Where were all their offers of patronage? Had he miscalculated? This was all his own plan. Only arrive in glory, he had said, and they will fall all over themselves to give you what you want. Oh, not the presidents, not the prime ministers, not even the Pope. They would roll out every red carpet, yes. There would be no shortage of bowing and scraping, but the powers that be would have to practice caution when it came to arming a mysterious legion. There would be scrutiny. Oversight.
Committees.
Oh, give me a half-mad butcher of a tyrant, thought Razgut, at his wit’s end. Only save me from committees!
But while presidents, prime ministers, and popes entertained them, the quicker, darker currents of the world’s will should have been shaping themselves into action. Private groups, the crazy ones, the hellfire chasers, the doomsday gloaters. They should have been lining up, sending offers, paying bribes, getting word to the angels no matter what it cost them. Take us! Take us first! Burn the world, flay the sinners, only take us with you!
The world was rife with them, even on a normal day, so where were they all? Had Razgut misjudged humanity’s love affair with the end of the world? Was it possible this pageant would not play out quite so easily as he had thought?
Jael had been in foul humor, pacing the suite of magnificent rooms, alternating cursing with icy silence. He kept the cursing low, to his credit, doing nothing “un-angelic” that might ruffle the feathers, so to speak, of their pious hosts. He played his part whenever called upon: the diplomatic posturing, the feasting, the dazzling. The Catholic Church seemed determined to match pageant with pageant, and certainly their costume collection won the day. If Razgut had to endure one more ceremony clinging to Jael’s back and listening to an old man in a fancy gown drone in Latin, he thought he might scream.
Scream and let himself be seen, just to spice things up.
So it was with a churning gutful of… hope… that he observed the curious shuffle-dance of faintheartedness being performed in the doorway by one of the Papal Palace servants.

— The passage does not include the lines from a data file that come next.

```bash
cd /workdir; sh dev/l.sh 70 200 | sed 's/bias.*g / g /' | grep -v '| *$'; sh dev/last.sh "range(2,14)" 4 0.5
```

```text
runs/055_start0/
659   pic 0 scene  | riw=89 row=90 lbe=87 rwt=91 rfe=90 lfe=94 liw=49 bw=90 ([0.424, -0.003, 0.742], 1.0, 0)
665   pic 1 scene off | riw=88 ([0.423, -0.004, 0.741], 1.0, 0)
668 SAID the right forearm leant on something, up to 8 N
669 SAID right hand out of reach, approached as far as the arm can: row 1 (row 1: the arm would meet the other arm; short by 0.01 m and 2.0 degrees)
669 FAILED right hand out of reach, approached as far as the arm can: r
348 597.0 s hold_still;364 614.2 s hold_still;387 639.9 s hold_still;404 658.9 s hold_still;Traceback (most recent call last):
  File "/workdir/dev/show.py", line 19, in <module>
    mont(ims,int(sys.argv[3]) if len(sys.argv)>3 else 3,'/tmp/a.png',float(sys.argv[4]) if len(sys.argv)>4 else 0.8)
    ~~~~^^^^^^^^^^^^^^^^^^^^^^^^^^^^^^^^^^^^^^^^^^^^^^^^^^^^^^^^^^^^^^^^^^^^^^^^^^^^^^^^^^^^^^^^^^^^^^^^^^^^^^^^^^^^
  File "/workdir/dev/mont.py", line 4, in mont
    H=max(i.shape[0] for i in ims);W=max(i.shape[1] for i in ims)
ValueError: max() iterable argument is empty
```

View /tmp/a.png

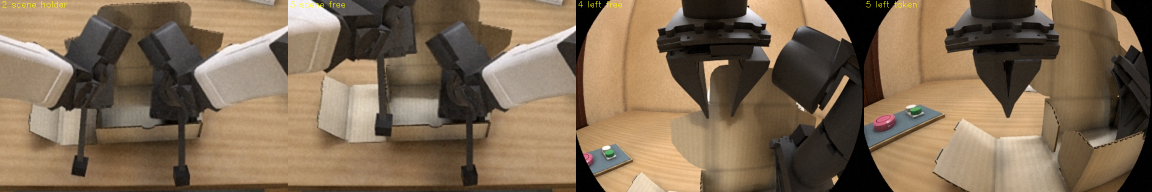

A step forward, a step back, arms aflutter, chickenlike. The man was one of the few approved to enter their chambers and see to their needs, and he had until now kept his eyes fixed on the floor in their “holy” presence. Razgut had thought, on several occasions, that he could probably release his glamour and not even be noticed. That was the level of discretion these servants displayed. They were very nearly ghosts, though the thought of such an afterlife made Razgut bilious.